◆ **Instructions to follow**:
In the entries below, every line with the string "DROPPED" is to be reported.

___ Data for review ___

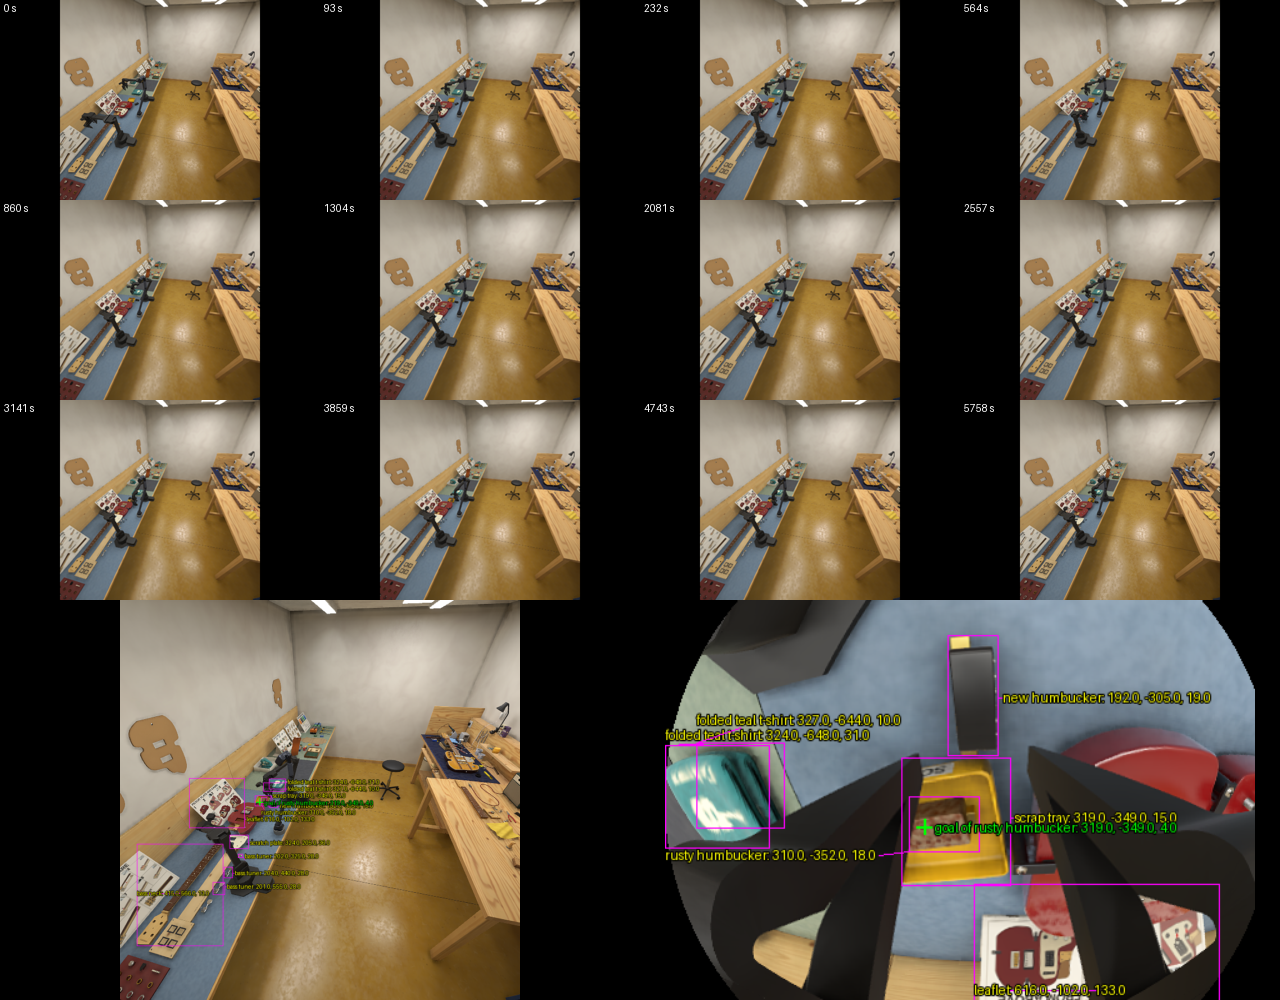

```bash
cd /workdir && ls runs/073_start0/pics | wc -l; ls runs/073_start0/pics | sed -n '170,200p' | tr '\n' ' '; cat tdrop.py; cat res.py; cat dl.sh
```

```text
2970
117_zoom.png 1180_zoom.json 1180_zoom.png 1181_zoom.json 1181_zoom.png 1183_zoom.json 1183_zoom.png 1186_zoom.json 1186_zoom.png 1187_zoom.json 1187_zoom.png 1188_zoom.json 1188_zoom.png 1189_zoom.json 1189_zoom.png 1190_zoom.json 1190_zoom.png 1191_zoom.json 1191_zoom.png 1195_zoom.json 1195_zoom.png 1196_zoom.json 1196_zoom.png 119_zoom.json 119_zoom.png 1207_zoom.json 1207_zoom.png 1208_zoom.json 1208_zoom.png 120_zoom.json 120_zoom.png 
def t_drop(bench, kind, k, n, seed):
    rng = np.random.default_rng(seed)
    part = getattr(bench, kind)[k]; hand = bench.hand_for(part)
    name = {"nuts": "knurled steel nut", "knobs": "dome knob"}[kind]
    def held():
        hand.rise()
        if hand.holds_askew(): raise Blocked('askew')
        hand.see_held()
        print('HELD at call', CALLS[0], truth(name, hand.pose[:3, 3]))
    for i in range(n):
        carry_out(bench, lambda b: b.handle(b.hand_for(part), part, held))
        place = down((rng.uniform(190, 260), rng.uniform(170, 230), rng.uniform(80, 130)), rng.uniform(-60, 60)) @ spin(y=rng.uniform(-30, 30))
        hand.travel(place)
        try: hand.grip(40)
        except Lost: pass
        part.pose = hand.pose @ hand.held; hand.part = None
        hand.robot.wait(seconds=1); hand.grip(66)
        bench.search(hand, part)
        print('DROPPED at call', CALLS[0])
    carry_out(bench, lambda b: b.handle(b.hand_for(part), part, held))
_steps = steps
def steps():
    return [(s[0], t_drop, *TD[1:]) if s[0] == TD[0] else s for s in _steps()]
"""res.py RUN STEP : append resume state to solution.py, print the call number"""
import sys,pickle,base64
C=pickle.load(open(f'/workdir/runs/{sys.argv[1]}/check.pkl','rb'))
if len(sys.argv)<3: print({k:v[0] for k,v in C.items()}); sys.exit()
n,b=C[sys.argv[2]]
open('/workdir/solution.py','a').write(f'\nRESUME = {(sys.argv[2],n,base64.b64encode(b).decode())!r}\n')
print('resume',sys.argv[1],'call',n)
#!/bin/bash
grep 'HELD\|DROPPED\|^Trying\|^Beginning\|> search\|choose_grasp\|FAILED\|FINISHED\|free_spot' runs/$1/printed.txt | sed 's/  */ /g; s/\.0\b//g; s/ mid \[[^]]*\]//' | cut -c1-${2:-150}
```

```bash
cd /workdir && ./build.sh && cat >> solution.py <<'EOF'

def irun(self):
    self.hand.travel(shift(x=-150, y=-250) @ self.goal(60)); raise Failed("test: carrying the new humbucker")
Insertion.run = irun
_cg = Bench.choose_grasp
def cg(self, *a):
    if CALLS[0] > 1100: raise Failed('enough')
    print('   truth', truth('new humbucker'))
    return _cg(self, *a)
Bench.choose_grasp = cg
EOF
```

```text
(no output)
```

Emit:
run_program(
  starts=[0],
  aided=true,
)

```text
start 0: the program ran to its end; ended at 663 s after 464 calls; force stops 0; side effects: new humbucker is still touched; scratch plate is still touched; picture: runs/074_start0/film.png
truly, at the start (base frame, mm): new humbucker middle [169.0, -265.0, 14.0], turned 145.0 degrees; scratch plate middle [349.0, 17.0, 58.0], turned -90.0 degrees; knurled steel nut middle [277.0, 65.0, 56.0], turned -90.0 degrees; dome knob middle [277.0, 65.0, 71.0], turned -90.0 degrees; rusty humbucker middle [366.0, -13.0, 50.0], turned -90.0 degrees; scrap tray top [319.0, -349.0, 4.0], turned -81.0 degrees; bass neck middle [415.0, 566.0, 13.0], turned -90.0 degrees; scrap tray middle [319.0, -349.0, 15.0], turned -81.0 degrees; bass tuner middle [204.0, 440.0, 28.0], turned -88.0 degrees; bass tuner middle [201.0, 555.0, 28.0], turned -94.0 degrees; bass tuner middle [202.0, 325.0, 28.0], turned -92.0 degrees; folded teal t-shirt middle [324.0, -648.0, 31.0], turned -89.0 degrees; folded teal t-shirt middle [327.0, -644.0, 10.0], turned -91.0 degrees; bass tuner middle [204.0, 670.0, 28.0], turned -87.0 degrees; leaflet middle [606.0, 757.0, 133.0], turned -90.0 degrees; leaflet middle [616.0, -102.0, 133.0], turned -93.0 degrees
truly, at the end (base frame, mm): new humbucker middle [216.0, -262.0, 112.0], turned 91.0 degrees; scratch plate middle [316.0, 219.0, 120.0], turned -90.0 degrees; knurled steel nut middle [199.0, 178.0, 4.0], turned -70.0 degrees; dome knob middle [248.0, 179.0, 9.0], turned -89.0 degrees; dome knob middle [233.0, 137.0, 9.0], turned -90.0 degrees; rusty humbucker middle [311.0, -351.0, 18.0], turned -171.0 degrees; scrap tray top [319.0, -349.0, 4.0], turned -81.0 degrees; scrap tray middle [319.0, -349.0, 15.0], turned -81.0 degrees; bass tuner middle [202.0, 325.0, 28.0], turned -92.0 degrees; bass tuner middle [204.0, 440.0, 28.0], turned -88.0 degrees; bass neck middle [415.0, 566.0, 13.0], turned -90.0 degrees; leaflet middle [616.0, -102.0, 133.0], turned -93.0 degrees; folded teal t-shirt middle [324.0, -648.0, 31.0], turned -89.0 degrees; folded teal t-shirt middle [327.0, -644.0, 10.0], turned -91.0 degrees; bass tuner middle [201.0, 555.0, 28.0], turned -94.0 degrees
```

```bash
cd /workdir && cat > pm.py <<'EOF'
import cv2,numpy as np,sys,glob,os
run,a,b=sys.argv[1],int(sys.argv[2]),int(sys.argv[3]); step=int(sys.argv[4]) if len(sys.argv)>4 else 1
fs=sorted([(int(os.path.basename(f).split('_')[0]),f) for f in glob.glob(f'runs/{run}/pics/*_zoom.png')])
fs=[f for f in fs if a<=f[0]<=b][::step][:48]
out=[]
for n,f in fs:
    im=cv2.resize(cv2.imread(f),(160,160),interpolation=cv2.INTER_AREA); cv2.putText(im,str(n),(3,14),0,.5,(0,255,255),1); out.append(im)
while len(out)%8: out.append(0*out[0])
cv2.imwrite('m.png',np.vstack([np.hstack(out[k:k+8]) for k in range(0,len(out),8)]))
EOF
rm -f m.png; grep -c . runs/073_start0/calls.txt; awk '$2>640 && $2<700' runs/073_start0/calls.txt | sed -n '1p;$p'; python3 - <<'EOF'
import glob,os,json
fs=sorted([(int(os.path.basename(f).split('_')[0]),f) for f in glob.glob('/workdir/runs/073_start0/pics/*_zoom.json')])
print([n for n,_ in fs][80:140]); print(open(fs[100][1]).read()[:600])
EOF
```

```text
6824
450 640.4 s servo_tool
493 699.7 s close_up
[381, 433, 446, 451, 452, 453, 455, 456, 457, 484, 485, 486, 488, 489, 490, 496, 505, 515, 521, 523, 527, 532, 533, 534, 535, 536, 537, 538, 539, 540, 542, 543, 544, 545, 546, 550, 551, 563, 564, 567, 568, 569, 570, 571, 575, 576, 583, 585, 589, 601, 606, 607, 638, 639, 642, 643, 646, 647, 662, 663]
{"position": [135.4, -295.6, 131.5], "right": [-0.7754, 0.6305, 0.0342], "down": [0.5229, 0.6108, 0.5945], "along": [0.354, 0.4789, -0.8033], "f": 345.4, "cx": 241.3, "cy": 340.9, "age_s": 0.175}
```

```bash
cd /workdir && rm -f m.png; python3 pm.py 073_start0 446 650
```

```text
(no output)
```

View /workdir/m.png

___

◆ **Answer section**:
        print('DROPPED at call', CALLS[0])
grep 'HELD\|DROPPED\|^Trying\|^Beginning\|> search\|choose_grasp\|FAILED\|FINISHED\|free_spot' runs/$1/printed.txt | sed 's/  */ /g; s/\.0\b//g; s/ mid \[[^]]*\]//' | cut -c1-${2:-150}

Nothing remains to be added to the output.